I Guess We Don’t Know
“I guess we don’t know.”
I was texting with a friend after my ablation and told her that this is what my doctor/surgeon said after the procedure, meaning, I guess we just don’t know what’s going to happen next. She suggested I use it as a blog post title and I took her up on that! He was the one who stopped the 4th ablation due to my low white blood cell count 2 years ago and wanted my blood rechecked. Hours later I was diagnosed with leukemia. If he didn’t stop and have it rechecked, who knows what would have happened. Cancer treatment, a relapse, a heart healing, a BMT, and now heart issues again. It’s been a road, folks. But like my doctor vaguely said, “We have confidence in the one above.” I’m chalking it up to God!
Majority of the time I have no idea where people are in their faith when I go to the hospital. But really, we could ALL claim that statement – we all really don’t know. So does that stop us from talking about God? Or spur us on?
During my stay in Ann Arbor for my heart ablation, God gave me many opportunities to share what he had done in my life since they last saw me. Some faces were familiar and as they read my history, eyes widened, and wondered how? It was only God. Even the check-in lady remembered us from 4 years ago, and even remembered we had a kid!
I gotta tell ya, I had a grand ole time in the pre-op room and operating room with the doctors, nurses, and anesthesiologists, exchanging jokes, giggling at little mishaps, while trying to make the most of every opportunity. Many knew this wasn’t my first, but after I told them this was the 5th time, with cancer in between, at 41 years old, they stood just as dumbfounded as I can feel at times myself. Right before I went under, my nurse said, “I love you Kristin” and I repeated back, “I love you too, Brenda!” These people become your people.
All that to say, I guess we just don’t know what’s next. The ablation was partially successful, in the sense that they were able to ablate some spots. They left me for an hour, and no PVCs showed up, so they pulled the catheters, and wouldn’t you know, more showed up. Oh well! I am having fewer extra beats than before, so what’s next? We will wait and see. They could go back in again, or put me on another medication.
As Dan said, it’s kinda like Paul, when he was given a “thorn in the flesh”. Something always there. Something always to remind him that he needed God. That is where we stand too. We know that God can heal my heart because he has in the past! And we know he keeps it in a place where it needs tending to. We know he can allow cancer and heal it! And then allow it again, and then heal it! I guess we just don’t know.

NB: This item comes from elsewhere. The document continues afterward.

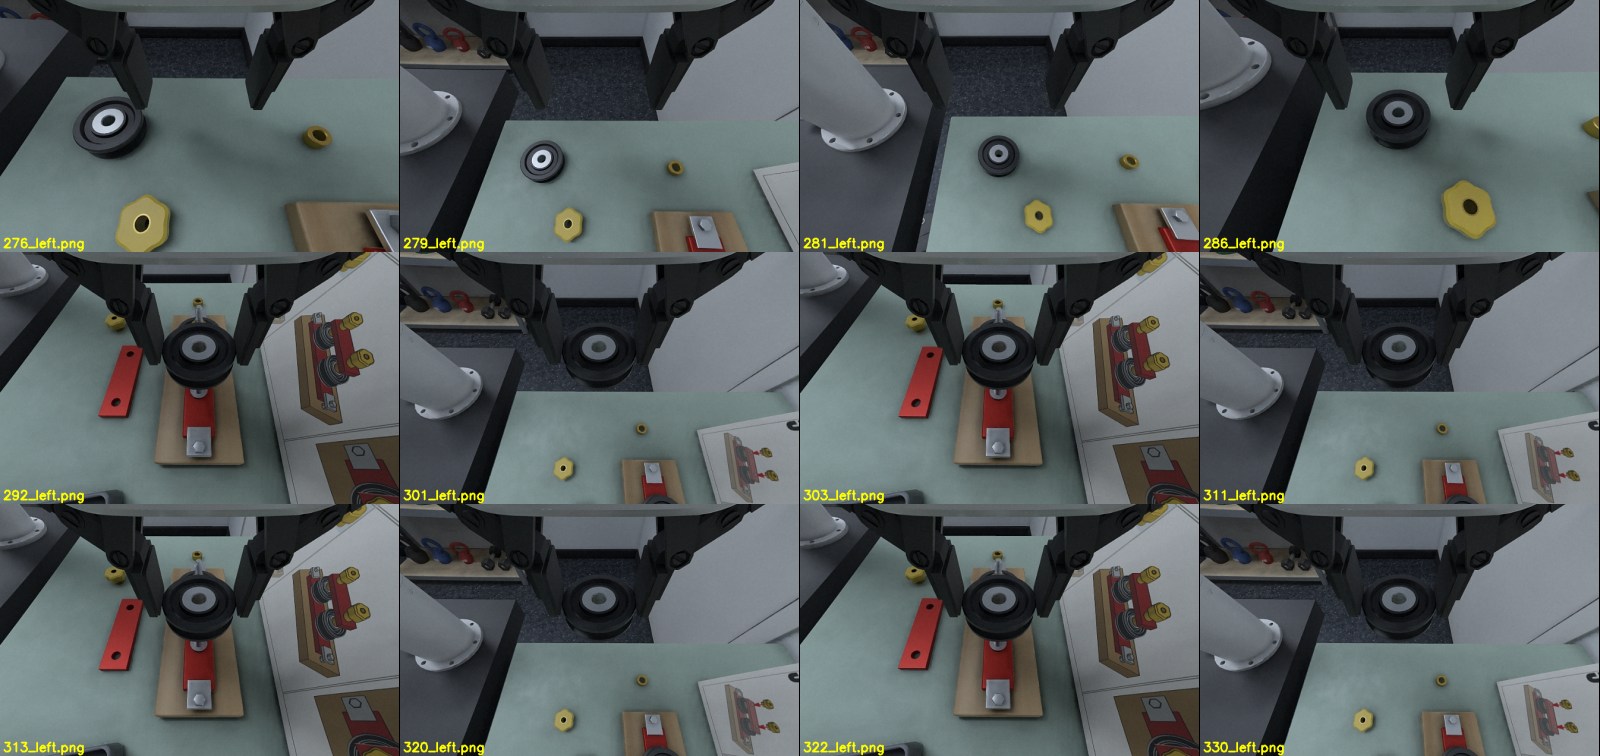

As much as my flesh just wants to be healthy, we also know God’s ways are so much bigger than ours. To be able to share his story with the nurses and doctors the past few days, put me in awe of him too, realizing what he has all allowed, but also what he has done.
We serve a God who knows EVERY SINGLE DETAIL of our lives. Every minute. Every hour. Every beat of our hearts. HE is in control of my heart beats. As much as I want to gain control of them and make them normal, I can’t. We won’t always know why he allows what he does, but all I know is that it is painting this picture of our magnificent God who is above it all, and wowzas, what a mighty God we serve!
And this is the same God working in YOUR life too. He is the same yesterday, today, and forever. So thankful we don’t have to figure it out on our own and that we can have peace and faith when we say, “I guess we just don’t know.” All glory to him!
Amen Kristin!! Sometimes there are big why’s but we know God is in control and that’s all that counts!
Amen to THAT! Betty, I am so thankful to have you in my life and to remind me of so much truth!